Рядом с домом в дупле старой туранги жила пара сычей. Потешный сыч, вроде бы, на вид, так забавно вытягивает шею, то, наоборот, подберется и превратится в круглую восьмерку, а то, смотришь, покачивается на лапах с боку на бок и корчит рожи. Но такие необычные это птицы – скрытные, непонятные и смотреть на них отчего-то грустно… Проснется иногда Василий Петрович ночью, прислушается… «Ку-ить, ку-ить?» – разнесется во дворе. Сыч кричит! Значит! Значит, все в порядке. А недалеко от протоки в норе гнездятся красные утки-огари. И опять есть над чем задуматься. Нора – это тайна! Молчит нора, глядя в небо черной дырой, а по следам видно: ящерица в нее вбежала, змея уползла, песчанка спряталась, Что там делается под землей – не понятно, но жизнь там идет.

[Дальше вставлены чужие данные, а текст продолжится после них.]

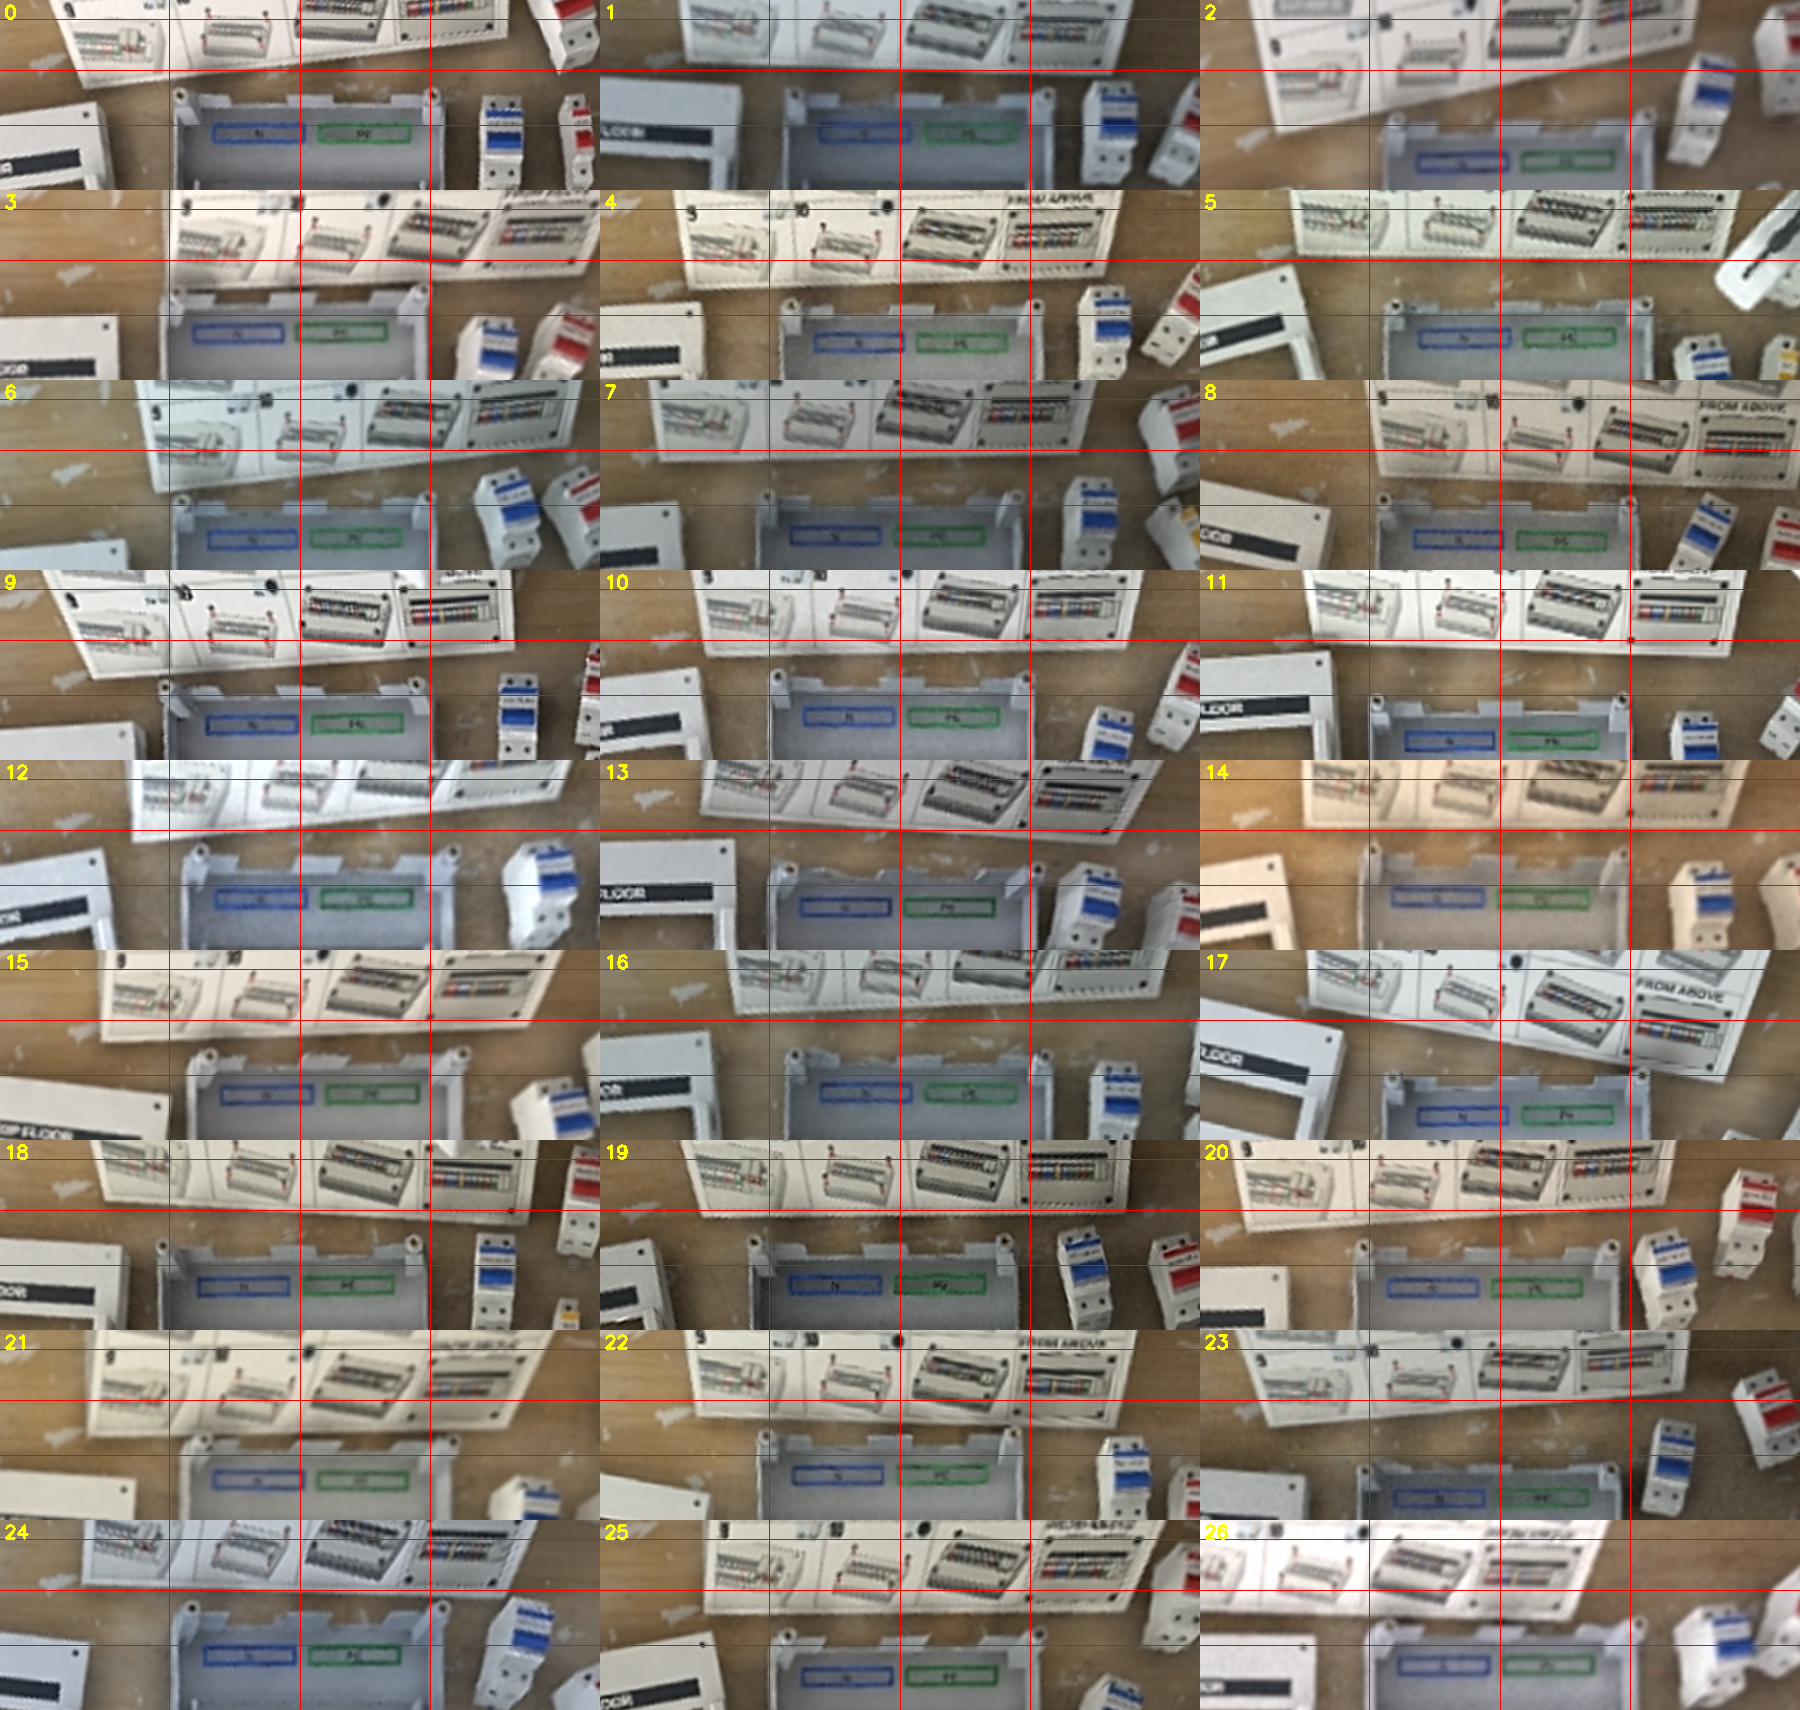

Зимой, а то и в начале весны, если выпадал глубокий снег, приходили кеклики. Кормиться им в эту пору было трудно. Они были голодны, перья топорщились. Потрепанные, уставшие и уже равнодушные ко всему на свете, приседая на озябших красных лапах, они шли к человеку… Василий Петрович суетливо бежал в кладовку, приносил и высыпал на заранее расчищенных площадках зерно. Кеклики привыкали быстро. Поклевав, отдохнув, они улетали в горы, но ненадолго. Теперь уж до самых весенних дней избушка егеря становилась их приютом и спасением.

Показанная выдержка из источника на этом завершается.